The burning of fossil fuels in the US is responsible for about 74 percent of the country’s warming. The burning of petroleum, for instance, releases gases like carbon dioxide (CO2) and methane (CH4). These gases grab chunks of solar energy, which they eventually release. This additional energy/heat slowly increases global temperature. It becomes a warm coat around the planet.
Human intervention in the natural world has increased considerably since the Industrial Revolution of the 19th century. The 20th century spread the industrialization model to most countries. WWI, 1914-1918, and WWII, 1939-1945, added vast amounts of greenhouse gases to the atmosphere. Then, the Cold War/militarization of international relations, 1945-1989, increased global climate pollution. And since the 1970s, one of the largest and most populous countries in the world, China, has entered the age of industrialization, mechanizing its economy, industry, agriculture, and armed forces, considerably boosting the planet’s greenhouse burden. In the 21st century, China is “the world’s biggest emitter of carbon dioxide, produc[ing] 12.7 billion metric tons of emissions annually. That dwarfs U.S. emissions, currently [in 2024] about 5.9 billion tons annually.” In general, China is the largest climate polluter, and the US is the second-largest.
This means global temperatures keep increasing, with foreseeable and unforeseeable adverse effects: storms, forest fires, city fires, hurricanes, bomb rains, flooding, heatwaves on land and at sea, drought, the potential melting of ice in Greenland and Antarctica, and the thawing of permafrost in Alaska and Siberia. These real and potential disasters significantly magnify the need for humanitarian assistance.
Climate chaos
Every human-caused natural phenomenon is a symptom of planetary warming. They have been causing upheavals in the natural world and human societies. Forest fires, for example, are catastrophic for countless animal and plant species living in the forest. Such ecosystem damage disrupts fresh drinking water supplies and affects the survival of endangered species, leading to their extinction. Burnt trees also release the carbon dioxide they had absorbed from the atmosphere, thereby increasing atmospheric carbon dioxide and, in turn, the planet’s temperature.

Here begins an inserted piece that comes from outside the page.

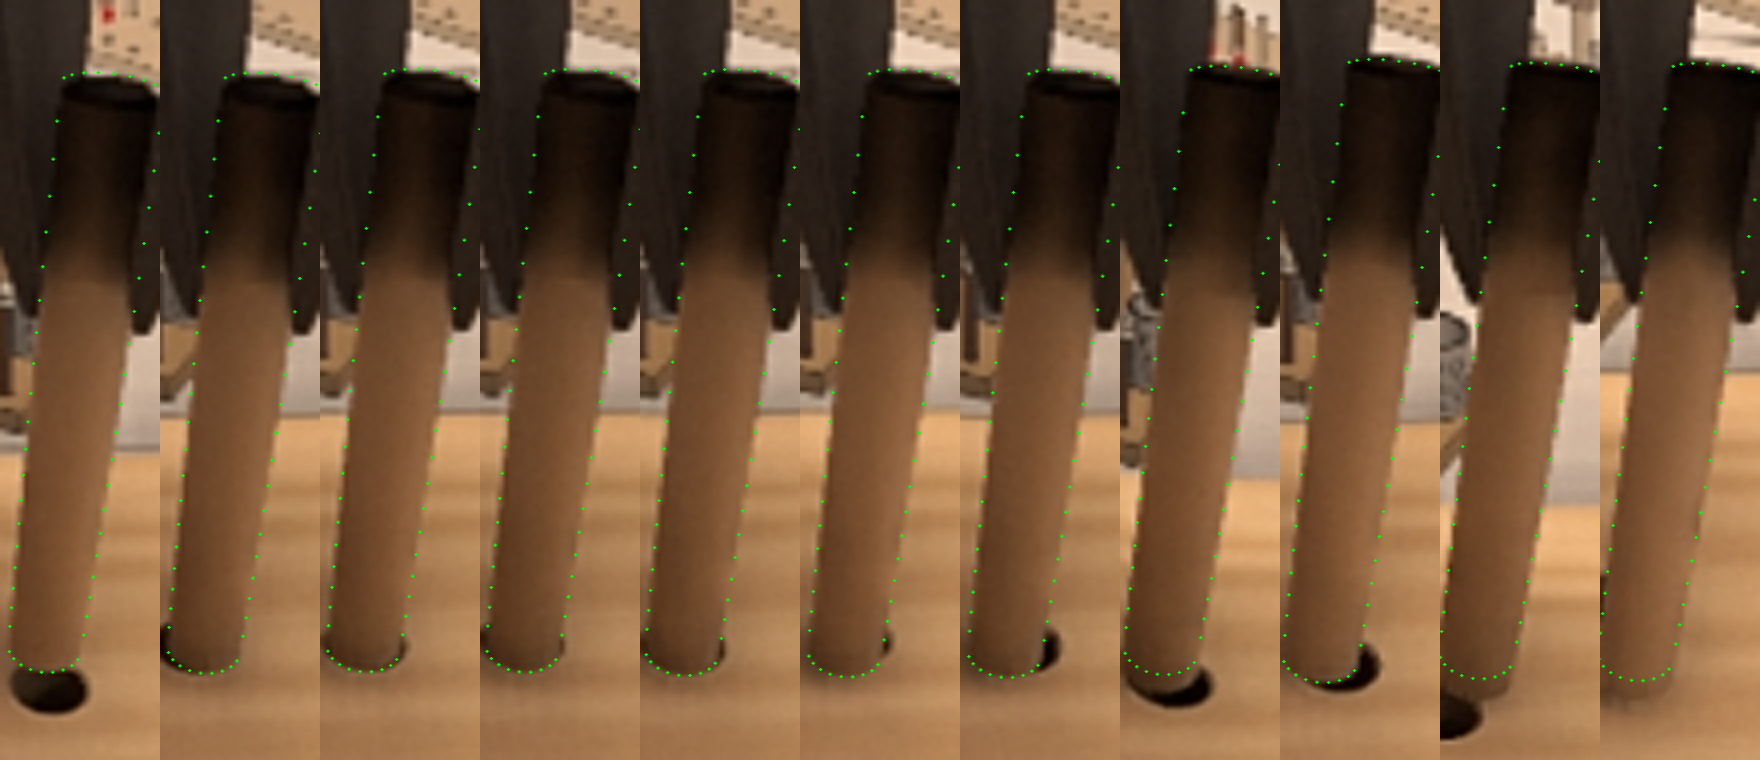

Forest fires sometimes spill over into nearby cities, with dramatic and often catastrophic effects. In January 2025, fires burned towns in southern California, such as Altadena, and neighborhoods in the Los Angeles megalopolis. The temptation to rebuild is enormous. However, burnt towns become toxic, with heavy metal contamination threatening human health.
The melting of Arctic sea ice is threatening the survival of polar bears, for example. And the continued melting of ice in Antarctica and Greenland threatens islands like Tuvalu in the Pacific Ocean. This is a humanitarian and philosophical issue of the highest order. Do humans have the right to continue with activities (the burning of fossil fuels) that endanger the survival of other humans, in this case, the survival of nations and countries like Tuvalu? I don’t think so. Continuing with the fossil fuels becomes an undeclared war, in which case we need to ask, why kill the people of Tuvalu? Isn’t such killing genocidal? What did they do to become our enemies? And also, Tuvaluans have had a minor impact on the world’s temperature compared to people in industrialized countries like the US. As humans living in North America and Europe, China, Russia, and the Middle East, don’t we have the moral and political responsibility to protect them from our own actions? Humanitarianism becomes or should become the highest virtue.
Fossil Fuel Non-Proliferation Treaty
Wars over oil continue. Their effects are global and, in combination with climate change, which they fuel, are threatening to increase the screaming dead to billions.
Kausea Natano, the former Prime Minister of Tuvalu, a tiny Pacific island nation, is one of those screaming. He must have had similar thoughts about oil and wars. He proposed a treaty to stop the expansion of fossil fuels, which he treated like weapons of mass destruction:
“The longer we remain addicted to fossil fuels,” Natano said to world leaders at the Santa Marta, Colombia, Conference in April 2026, “the longer we commit ourselves to mutual decline…. A negotiated Fossil Fuel Non-Proliferation Treaty would complement the Paris Agreement and ensure a global just transition. We’ve proven we can mobilize our collective ambition at the multilateral level. The scale of the challenge we face can now only be met with an even greater level of ambition and cooperation. I traveled thousands of miles over four days to be here today, because I believe in international cooperation and multilateralism. I have faith in our collective humanity and our ability to foster global solidarity to undertake what needs to be done.”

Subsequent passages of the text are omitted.